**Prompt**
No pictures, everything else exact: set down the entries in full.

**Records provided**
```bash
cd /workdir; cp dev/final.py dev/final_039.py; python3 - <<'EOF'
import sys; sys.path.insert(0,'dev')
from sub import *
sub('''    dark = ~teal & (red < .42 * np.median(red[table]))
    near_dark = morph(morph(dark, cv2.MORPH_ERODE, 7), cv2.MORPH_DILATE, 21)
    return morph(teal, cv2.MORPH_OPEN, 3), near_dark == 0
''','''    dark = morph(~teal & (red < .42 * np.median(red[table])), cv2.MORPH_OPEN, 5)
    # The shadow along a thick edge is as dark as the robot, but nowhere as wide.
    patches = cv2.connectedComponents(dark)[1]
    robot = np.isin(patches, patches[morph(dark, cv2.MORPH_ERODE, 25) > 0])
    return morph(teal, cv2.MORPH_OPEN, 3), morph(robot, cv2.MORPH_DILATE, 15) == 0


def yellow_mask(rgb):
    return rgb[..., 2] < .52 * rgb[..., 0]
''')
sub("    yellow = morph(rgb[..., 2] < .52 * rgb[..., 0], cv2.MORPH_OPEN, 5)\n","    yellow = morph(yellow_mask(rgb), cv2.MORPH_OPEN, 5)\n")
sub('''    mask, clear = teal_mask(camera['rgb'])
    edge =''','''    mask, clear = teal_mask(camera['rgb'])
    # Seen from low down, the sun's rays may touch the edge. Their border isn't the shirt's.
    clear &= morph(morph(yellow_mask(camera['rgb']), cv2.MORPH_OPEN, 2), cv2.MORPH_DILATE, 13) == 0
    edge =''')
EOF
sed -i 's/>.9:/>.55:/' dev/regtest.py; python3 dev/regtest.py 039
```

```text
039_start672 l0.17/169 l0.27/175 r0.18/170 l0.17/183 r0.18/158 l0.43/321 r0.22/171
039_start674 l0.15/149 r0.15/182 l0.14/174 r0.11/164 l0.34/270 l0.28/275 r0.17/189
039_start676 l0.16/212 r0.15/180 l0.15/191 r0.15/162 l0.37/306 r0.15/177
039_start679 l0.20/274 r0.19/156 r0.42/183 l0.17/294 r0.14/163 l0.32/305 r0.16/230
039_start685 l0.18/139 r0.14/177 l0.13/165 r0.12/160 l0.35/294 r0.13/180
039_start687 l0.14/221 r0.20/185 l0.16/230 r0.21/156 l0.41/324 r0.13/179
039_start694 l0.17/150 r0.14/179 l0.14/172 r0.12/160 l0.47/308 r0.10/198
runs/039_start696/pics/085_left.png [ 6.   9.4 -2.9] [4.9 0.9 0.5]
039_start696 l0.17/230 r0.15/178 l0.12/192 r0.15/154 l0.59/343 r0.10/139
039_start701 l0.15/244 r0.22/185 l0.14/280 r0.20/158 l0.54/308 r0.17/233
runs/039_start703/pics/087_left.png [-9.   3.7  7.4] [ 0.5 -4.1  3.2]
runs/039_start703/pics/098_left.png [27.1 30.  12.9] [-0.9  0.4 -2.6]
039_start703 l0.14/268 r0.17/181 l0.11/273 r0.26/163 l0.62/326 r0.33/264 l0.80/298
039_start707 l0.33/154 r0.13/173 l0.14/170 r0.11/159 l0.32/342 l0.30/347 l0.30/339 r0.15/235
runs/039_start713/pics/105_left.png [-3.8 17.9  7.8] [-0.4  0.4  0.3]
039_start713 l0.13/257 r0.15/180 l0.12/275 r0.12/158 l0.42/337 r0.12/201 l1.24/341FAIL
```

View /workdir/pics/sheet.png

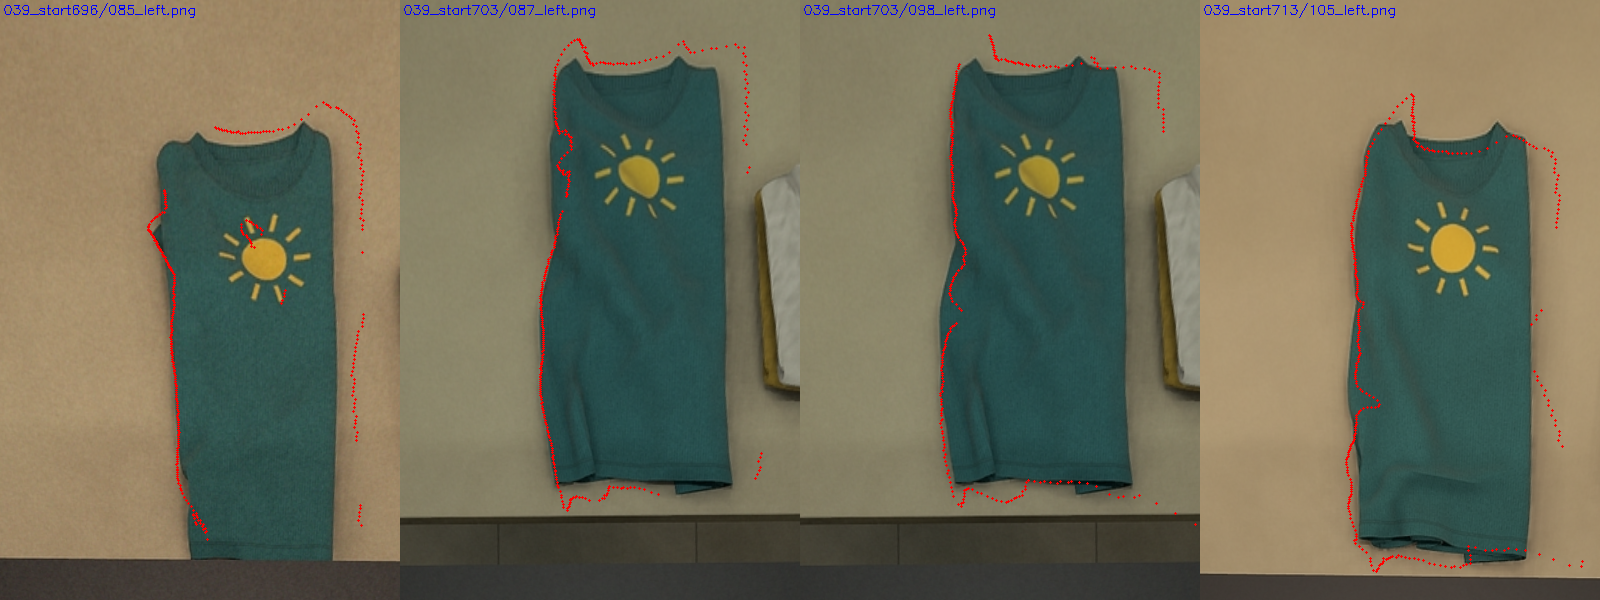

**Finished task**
```bash
cd /workdir; cp dev/final.py dev/final_039.py; python3 - <<'EOF'
import sys; sys.path.insert(0,'dev')
from sub import *
sub('''    dark = ~teal & (red < .42 * np.median(red[table]))
    near_dark = morph(morph(dark, cv2.MORPH_ERODE, 7), cv2.MORPH_DILATE, 21)
    return morph(teal, cv2.MORPH_OPEN, 3), near_dark == 0
''','''    dark = morph(~teal & (red < .42 * np.median(red[table])), cv2.MORPH_OPEN, 5)
    # The shadow along a thick edge is as dark as the robot, but nowhere as wide.
    patches = cv2.connectedComponents(dark)[1]
    robot = np.isin(patches, patches[morph(dark, cv2.MORPH_ERODE, 25) > 0])
    return morph(teal, cv2.MORPH_OPEN, 3), morph(robot, cv2.MORPH_DILATE, 15) == 0


def yellow_mask(rgb):
    return rgb[..., 2] < .52 * rgb[..., 0]
''')
sub("    yellow = morph(rgb[..., 2] < .52 * rgb[..., 0], cv2.MORPH_OPEN, 5)\n","    yellow = morph(yellow_mask(rgb), cv2.MORPH_OPEN, 5)\n")
sub('''    mask, clear = teal_mask(camera['rgb'])
    edge =''','''    mask, clear = teal_mask(camera['rgb'])
    # Seen from low down, the sun's rays may touch the edge. Their border isn't the shirt's.
    clear &= morph(morph(yellow_mask(camera['rgb']), cv2.MORPH_OPEN, 2), cv2.MORPH_DILATE, 13) == 0
    edge =''')
EOF
sed -i 's/>.9:/>.55:/' dev/regtest.py; python3 dev/regtest.py 039
```

```text
039_start672 l0.17/169 l0.27/175 r0.18/170 l0.17/183 r0.18/158 l0.43/321 r0.22/171
039_start674 l0.15/149 r0.15/182 l0.14/174 r0.11/164 l0.34/270 l0.28/275 r0.17/189
039_start676 l0.16/212 r0.15/180 l0.15/191 r0.15/162 l0.37/306 r0.15/177
039_start679 l0.20/274 r0.19/156 r0.42/183 l0.17/294 r0.14/163 l0.32/305 r0.16/230
039_start685 l0.18/139 r0.14/177 l0.13/165 r0.12/160 l0.35/294 r0.13/180
039_start687 l0.14/221 r0.20/185 l0.16/230 r0.21/156 l0.41/324 r0.13/179
039_start694 l0.17/150 r0.14/179 l0.14/172 r0.12/160 l0.47/308 r0.10/198
runs/039_start696/pics/085_left.png [ 6.   9.4 -2.9] [4.9 0.9 0.5]
039_start696 l0.17/230 r0.15/178 l0.12/192 r0.15/154 l0.59/343 r0.10/139
039_start701 l0.15/244 r0.22/185 l0.14/280 r0.20/158 l0.54/308 r0.17/233
runs/039_start703/pics/087_left.png [-9.   3.7  7.4] [ 0.5 -4.1  3.2]
runs/039_start703/pics/098_left.png [27.1 30.  12.9] [-0.9  0.4 -2.6]
039_start703 l0.14/268 r0.17/181 l0.11/273 r0.26/163 l0.62/326 r0.33/264 l0.80/298
039_start707 l0.33/154 r0.13/173 l0.14/170 r0.11/159 l0.32/342 l0.30/347 l0.30/339 r0.15/235
runs/039_start713/pics/105_left.png [-3.8 17.9  7.8] [-0.4  0.4  0.3]
039_start713 l0.13/257 r0.15/180 l0.12/275 r0.12/158 l0.42/337 r0.12/201 l1.24/341FAIL
```

View /workdir/pics/sheet.png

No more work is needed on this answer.